II. Un combat méthodique et d’une extrême violence : la machine à l’assaut de la nature
Le narrateur ne dissimule pas sa souffrance face à la disparition progressive de cette nature familière, jadis source de plaisir et de contemplation pour les hommes comme pour les animaux. L’évocation des « vaches curieuses » qui « jouissaient du paysage » confère à la scène une dimension pathétique et souligne la perte collective engendrée par cette destruction.
Le combat s’organise selon une logique rigoureusement méthodique.
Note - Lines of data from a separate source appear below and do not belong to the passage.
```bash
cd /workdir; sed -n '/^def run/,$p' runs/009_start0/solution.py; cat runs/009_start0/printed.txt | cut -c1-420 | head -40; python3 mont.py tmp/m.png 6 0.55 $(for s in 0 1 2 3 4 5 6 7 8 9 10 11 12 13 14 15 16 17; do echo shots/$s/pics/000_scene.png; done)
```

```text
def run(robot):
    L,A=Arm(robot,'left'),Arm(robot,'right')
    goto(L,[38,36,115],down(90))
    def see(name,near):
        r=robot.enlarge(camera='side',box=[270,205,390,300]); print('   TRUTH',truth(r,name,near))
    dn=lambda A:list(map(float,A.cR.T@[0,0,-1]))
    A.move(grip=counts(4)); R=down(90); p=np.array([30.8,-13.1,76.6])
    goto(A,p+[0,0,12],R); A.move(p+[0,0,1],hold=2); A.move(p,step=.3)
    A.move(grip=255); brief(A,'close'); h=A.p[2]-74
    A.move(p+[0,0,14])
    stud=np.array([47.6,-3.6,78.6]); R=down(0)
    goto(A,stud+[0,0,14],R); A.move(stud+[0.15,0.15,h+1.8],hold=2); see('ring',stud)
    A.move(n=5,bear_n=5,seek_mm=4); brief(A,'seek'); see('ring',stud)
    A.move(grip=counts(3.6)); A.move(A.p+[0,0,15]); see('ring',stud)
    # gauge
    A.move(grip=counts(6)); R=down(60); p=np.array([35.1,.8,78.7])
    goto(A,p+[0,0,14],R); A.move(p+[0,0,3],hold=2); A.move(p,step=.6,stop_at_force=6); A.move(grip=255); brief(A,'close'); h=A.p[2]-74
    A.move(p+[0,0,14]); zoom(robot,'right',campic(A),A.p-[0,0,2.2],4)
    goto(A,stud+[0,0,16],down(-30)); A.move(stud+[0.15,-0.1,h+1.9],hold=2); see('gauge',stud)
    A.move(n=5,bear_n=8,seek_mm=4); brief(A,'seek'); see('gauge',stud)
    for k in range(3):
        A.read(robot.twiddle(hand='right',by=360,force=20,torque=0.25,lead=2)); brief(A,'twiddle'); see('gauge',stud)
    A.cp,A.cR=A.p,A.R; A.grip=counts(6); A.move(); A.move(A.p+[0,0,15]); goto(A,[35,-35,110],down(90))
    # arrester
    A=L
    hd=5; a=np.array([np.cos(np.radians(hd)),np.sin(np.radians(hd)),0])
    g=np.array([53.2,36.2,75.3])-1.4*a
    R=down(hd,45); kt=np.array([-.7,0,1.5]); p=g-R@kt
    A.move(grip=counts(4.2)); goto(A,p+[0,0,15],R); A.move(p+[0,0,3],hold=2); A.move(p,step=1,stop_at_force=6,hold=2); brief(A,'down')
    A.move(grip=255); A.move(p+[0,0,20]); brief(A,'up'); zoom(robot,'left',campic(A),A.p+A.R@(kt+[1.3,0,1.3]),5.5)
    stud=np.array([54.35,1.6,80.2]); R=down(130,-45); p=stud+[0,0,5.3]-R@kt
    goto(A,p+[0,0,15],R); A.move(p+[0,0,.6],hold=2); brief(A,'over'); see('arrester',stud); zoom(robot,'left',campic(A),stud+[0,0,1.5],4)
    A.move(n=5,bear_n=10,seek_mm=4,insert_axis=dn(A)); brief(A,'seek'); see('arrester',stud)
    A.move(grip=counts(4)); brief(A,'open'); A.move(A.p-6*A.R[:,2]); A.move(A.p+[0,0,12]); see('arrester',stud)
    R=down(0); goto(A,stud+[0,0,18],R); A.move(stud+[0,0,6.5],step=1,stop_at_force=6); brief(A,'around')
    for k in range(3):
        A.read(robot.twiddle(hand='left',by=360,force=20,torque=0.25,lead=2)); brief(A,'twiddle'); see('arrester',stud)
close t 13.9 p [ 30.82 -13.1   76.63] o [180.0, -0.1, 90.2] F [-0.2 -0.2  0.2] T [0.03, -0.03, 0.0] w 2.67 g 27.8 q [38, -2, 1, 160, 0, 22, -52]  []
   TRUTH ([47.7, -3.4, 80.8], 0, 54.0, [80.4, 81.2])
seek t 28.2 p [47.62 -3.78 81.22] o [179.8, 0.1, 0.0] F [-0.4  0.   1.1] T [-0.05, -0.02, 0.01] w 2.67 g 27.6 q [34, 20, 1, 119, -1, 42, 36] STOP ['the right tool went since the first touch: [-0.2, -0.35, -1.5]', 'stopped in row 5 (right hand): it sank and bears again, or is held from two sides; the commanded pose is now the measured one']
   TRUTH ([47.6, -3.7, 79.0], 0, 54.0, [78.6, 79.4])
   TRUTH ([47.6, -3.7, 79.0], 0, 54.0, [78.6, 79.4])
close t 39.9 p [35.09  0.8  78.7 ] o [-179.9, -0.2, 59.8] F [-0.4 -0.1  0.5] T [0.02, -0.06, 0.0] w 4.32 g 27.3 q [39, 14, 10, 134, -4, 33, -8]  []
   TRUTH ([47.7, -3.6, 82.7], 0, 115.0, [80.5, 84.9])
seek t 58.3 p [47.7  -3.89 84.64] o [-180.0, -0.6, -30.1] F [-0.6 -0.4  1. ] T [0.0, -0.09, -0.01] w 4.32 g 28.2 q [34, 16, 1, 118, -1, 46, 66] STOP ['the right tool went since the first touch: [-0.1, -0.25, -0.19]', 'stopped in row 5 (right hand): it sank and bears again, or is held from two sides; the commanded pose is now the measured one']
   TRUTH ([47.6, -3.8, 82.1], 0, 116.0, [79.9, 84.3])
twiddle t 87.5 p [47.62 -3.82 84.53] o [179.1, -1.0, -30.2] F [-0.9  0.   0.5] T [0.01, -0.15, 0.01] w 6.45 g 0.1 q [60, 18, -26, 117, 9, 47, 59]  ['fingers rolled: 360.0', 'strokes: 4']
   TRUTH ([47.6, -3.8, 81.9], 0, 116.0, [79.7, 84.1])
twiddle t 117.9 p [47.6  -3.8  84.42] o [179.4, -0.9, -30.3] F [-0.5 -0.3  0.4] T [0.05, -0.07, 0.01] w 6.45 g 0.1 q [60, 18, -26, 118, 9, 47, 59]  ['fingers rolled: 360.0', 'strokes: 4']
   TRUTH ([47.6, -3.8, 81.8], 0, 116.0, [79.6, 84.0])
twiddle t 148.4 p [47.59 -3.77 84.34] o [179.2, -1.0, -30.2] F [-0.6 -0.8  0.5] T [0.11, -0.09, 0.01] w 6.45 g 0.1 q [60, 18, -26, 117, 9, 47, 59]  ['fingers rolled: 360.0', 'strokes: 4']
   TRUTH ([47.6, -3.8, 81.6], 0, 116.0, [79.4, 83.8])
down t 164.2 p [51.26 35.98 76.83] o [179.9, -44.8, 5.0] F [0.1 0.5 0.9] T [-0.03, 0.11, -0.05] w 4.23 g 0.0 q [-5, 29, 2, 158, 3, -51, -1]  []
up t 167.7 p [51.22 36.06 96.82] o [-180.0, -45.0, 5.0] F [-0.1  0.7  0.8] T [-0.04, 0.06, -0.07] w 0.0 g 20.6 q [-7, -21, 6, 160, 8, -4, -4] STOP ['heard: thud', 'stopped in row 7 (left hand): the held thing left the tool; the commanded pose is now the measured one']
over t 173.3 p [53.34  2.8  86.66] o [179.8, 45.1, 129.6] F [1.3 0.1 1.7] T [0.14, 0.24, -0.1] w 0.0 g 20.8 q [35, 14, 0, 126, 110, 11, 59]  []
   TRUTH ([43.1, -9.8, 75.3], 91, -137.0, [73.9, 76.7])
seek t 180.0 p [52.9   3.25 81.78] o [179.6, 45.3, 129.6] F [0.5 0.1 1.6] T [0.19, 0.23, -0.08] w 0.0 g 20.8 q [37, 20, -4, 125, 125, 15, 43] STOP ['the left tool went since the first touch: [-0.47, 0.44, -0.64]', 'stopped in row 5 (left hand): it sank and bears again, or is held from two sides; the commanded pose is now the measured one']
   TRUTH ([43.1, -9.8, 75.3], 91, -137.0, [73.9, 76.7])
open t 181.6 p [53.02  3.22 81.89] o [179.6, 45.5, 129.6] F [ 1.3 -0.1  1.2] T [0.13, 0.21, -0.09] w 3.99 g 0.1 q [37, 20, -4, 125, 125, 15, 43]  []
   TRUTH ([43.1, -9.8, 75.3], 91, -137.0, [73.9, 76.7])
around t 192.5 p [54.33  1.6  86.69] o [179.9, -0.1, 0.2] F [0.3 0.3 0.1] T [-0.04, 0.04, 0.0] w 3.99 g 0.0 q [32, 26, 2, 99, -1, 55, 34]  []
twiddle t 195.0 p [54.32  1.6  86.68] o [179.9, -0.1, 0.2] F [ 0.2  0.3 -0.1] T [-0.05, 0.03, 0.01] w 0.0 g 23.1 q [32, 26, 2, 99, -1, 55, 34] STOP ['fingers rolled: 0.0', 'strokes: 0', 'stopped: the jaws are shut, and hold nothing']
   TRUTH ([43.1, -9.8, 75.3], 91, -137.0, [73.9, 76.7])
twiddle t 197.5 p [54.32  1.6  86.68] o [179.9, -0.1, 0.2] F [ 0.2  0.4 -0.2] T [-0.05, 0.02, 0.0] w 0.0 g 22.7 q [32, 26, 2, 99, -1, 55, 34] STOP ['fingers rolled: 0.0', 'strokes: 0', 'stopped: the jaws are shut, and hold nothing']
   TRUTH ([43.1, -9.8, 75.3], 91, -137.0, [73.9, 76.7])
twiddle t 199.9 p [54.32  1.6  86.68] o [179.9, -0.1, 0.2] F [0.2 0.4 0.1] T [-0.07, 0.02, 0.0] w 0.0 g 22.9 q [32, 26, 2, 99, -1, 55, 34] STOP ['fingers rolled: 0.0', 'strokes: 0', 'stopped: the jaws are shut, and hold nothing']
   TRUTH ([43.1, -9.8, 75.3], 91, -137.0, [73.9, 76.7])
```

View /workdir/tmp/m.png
Le premier paragraphe du texte regorge de verbes d’action à forte valeur sémantique — « rasaient », « broyaient », « bousculaient », « comblaient », « laminaient » — qui témoignent de l’agressivité et de l’efficacité redoutable de la machine. Ces actions successives, rapides et brutales, donnent l’impression d’une offensive progressive, presque stratégique, où la machine s’exerce d’abord sur les éléments végétaux les plus modestes avant de s’attaquer aux symboles de résistance.
C’est ainsi que le véritable affrontement s’engage dans le second paragraphe avec le chêne, arbre majestueux et emblématique de la force naturelle. Malgré sa stature imposante, celui-ci ne peut résister à l’assaut d’une machine froide, méthodique et résolument tournée vers la victoire. La machine apparaît alors comme l’incarnation d’une force brute, aveugle et insensible, ne laissant aucune place à la compassion ni à la mesure.
III. Une défaite tragique et hautement symbolique de la nature
L’ultime phase du combat se conclut par une victoire écrasante de la machine, matérialisée par sa « poussée triomphale » et par la chute du chêne, désormais « gisant », arraché à la « terre-mère » nourricière dont les racines se trouvent « déchaussées ». Cette image souligne la rupture violente du lien vital unissant la nature à son milieu.
La défaite de la nature se manifeste à travers son impuissance face à l’hégémonie mécanique. Les hyperboles et les pluriels accumulés pour désigner la machine — « gigantesques pelles », « chenilles », « tiges mécaniques » — renforcent l’idée d’une puissance écrasante et envahissante, face à laquelle la nature ne peut que céder.
Cependant, l’auteur laisse entrevoir une ultime tentative de résistance de la part du chêne, qui « s’accrochait » et « refusait de capituler ». Ce sursaut d’orgueil confère à l’arbre une dimension héroïque et symbolique : il lutte non seulement pour sa survie, mais aussi pour celle de l’ensemble du monde vivant, y compris l’homme. Néanmoins, cette résistance demeure vaine.
La défaite finale de la nature revêt ainsi une portée tragique. À l’image du chêne orgueilleux de la fable Le Chêne et le Roseau, elle subit la loi du plus fort. Le champ lexical de la capitulation — « s’inclinait », « cède », « inclinaison », « capituler » — consacre la domination absolue de la machine, dont le vacarme assourdissant étouffe jusqu’au « froissement de feuillage », symbole de toute vie anéantie.
Conclusion
En définitive, l’extrême inégalité des forces entre la machine et la nature conduit inexorablement à la défaite de cette dernière. Incapable de préserver sa pérennité face à une technologie destructrice, la nature disparaît dans un combat perdu d’avance. À travers cette description poignante et profondément émouvante, Jean Rouaud donne à voir un affrontement aussi singulier que disproportionné, où triomphe une machine dénuée d’humanité, au prix de la destruction du monde naturel. Par cette scène en apparence banale, l’écrivain lance un véritable cri d’alarme contre les ravages de l’action humaine sur l’environnement, s’inscrivant ainsi dans la lignée des voix engagées en faveur de la protection de la nature.